魏元瞻大约察觉出来,怕再不开口,她就像胆小鬼一样遁回驿馆。
转念对比,他又何尝比她大胆几分?才刚见面,他也担心一不注意,言行僭越,她就不理他了。
此非未有之事。少时,他惹她生气,她足两月视他作无物,年幼可忍,今番却承受不得。
记起一事,魏元瞻对知柔说道:“我今年回京了一趟,去过宋府。”
“你见到我阿娘了?”知柔心念微起,朝他迈近一步。
魏元瞻摇头:“宋含锦说,你阿娘身体康健,就是不爱言语。”
知柔闻言低了低睫毛,暗忖一会儿,其实也算一道好消息。两国书信难通,她拢共只收到过三封父亲的家书,有关阿娘的片语,最近的也是一年前了。
他回京还能记着替她询问一句,知柔瓷白的脸上露出笑容,她看向魏元瞻:“谢谢你,魏元瞻。”
他的回答带着点儿纨绔的况味,侧首睇她一眼,懒洋洋地说:“你欠我的人情,一句话恐怕还不完。”
讲到人情上,知柔便想起在京欠他的好几笔债,正要张口,身后有人喊她的名字,她转步回望,蹙了蹙眉。
魏元瞻折身,视野内走来一个穿窄袖长袍的人影,他提眉打量他,身形愈来愈近,终归在战场上碰面数回,对那张脸,魏元瞻印象深刻,因此认了出来,在一瞬惊愕后,眼底便有了敌意。
他跨一步挡在知柔身前,目光冷肃,言语却十分客气:“苏都。别来无恙?”
和魏元瞻不同,苏都的锋利相对内敛,被他打量的同时,苏都也在打量着他,不过更多是在猜测他和知柔的关系。
少顷,苏都笑了一下:“你们原来很熟吗?”
“与你何干?”魏元瞻惜字如金,余光不露声色地在军队那边扫一眼,满是提防。
苏都没再上前,视线如有实质地穿过他,找到知柔:“我有话要和她说,还劳将军退避。

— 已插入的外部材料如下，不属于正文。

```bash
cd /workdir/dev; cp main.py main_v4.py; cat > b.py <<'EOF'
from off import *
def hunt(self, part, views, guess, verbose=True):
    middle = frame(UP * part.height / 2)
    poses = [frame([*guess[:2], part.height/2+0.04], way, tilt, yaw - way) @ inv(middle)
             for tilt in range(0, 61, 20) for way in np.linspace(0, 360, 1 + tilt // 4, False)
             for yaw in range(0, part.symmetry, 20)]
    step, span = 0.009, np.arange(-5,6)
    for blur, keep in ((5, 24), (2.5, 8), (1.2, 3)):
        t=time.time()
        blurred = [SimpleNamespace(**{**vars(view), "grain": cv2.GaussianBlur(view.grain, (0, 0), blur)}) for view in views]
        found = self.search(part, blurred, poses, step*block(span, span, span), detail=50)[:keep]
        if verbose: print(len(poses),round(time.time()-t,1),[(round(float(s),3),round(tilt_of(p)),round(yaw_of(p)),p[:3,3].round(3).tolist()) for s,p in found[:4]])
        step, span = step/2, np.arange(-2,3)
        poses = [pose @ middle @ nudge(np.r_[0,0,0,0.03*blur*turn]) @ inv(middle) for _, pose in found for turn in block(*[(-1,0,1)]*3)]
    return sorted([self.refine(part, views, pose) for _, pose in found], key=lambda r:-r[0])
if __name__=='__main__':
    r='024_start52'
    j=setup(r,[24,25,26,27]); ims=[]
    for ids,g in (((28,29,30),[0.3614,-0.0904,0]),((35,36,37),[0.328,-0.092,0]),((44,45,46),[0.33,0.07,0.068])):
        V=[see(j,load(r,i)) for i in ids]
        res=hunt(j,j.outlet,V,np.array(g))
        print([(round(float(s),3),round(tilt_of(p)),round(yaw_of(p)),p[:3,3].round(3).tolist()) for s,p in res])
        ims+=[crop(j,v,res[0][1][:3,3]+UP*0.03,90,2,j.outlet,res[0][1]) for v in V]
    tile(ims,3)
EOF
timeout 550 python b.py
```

”
不等他有所举动,知柔已踱步出来,神色隐有不满:“非得在这儿说吗?”
“再晚些,便说不上了。”
话音甫落,知柔敏锐地捕捉到什么,眉梢略抬:“你要走?”
观他们的样子,哪是生人?魏元瞻咬了咬腮角,双拳微攥,忍耐着退了少许。
怀仙的车队进程慢,苏都与他们本也不是一路,既已入燕,便没什么可跟的了。他要去京师,有意见一见宋府的凌娘子。
知柔自然不肯,可心像是被掰成两瓣,有另一道声音蛊惑她,令她想要知道,她怀疑的是不是真的。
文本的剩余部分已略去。